Abir Ali, DTATI Cand.
Pickering, ON

Collage with poem by Shailja Patel, used with permission.

To envision justice for communities is to empower that which is held hostage by the weeds of prejudice. Moving away from the “multi”-culture of assimilating to the majority that systemically implies hierarchy. Rather, headlining the dissemblance to form the basis of unapologetic identity.

To envision culture is to immerse the senses in an ancestral exploration. The folklore of civilizations, carrying wisdoms and mysteries of healing.

Art envisions identity for the soul at its encounter.
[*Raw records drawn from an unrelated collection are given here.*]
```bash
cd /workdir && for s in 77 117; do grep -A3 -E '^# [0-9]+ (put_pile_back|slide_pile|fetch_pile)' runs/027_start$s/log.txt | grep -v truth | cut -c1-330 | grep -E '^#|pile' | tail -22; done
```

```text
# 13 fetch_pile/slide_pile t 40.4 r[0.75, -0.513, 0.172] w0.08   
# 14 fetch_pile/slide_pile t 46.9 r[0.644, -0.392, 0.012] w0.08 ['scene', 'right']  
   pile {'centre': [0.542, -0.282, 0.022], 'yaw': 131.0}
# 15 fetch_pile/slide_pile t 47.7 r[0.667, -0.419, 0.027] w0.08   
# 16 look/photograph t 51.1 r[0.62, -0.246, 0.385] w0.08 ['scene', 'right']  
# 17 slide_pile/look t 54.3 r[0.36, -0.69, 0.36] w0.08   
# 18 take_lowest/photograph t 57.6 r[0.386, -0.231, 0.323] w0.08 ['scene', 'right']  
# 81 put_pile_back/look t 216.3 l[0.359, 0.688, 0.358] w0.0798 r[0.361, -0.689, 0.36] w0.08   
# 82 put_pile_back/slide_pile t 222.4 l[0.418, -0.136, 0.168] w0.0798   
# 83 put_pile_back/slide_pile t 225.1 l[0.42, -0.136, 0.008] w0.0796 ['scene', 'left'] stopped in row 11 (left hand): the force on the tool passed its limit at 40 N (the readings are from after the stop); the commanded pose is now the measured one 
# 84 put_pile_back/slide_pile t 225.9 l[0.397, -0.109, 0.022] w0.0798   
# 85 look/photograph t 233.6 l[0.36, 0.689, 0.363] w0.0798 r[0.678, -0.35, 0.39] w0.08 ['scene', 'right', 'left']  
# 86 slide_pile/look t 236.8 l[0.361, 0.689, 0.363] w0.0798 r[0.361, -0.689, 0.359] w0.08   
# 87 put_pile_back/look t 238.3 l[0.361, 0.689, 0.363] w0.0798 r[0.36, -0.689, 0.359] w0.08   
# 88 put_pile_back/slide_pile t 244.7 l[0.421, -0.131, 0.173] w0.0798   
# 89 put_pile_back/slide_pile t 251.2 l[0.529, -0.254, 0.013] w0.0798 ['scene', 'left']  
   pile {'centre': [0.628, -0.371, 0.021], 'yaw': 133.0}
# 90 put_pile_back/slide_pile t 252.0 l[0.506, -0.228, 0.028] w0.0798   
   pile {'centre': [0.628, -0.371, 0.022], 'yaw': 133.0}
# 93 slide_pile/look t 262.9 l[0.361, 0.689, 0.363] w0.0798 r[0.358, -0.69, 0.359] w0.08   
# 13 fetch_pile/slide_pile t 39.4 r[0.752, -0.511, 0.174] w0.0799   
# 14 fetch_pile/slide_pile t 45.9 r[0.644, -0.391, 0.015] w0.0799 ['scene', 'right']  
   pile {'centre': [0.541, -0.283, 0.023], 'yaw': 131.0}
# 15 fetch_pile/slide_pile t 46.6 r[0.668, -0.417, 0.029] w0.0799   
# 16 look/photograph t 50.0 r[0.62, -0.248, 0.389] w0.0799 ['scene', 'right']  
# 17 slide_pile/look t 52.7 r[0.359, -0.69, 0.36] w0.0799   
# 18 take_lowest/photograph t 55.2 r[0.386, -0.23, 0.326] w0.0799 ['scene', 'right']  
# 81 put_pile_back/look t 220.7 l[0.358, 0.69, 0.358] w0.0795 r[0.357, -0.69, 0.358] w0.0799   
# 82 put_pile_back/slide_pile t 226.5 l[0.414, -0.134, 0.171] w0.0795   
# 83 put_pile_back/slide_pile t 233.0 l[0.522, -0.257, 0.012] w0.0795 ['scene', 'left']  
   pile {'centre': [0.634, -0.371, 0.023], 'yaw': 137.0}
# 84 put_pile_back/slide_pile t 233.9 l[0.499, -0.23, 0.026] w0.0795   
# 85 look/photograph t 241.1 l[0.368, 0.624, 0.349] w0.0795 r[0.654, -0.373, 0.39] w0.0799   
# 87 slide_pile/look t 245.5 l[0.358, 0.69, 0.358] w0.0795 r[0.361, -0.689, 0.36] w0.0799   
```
Art soothes the soul in its warm embrace of life.

To envision decolonization, is to deliver the vernacular.* Blooming roots, breaking the glass ceiling.

We contain spaces of healing to envision. We contain transformative movement through imagery to envision.

*In colonization, those things that are native and common to a place are pushed below that which is of the colonizing state. For example, with language in Pakistan, new generations are more fluent in English than Urdu. Regarding architecture, corporate chains like McDonald’s sticking out amidst local, stone houses. "Delivering" the vernacular is a type of irony meant to invite readers to imagine native/local qualities like language returning to that which was and those who were colonized.

Poetry: “Dreaming In Gujarati,” in Migritude by Shailja Patel (2008).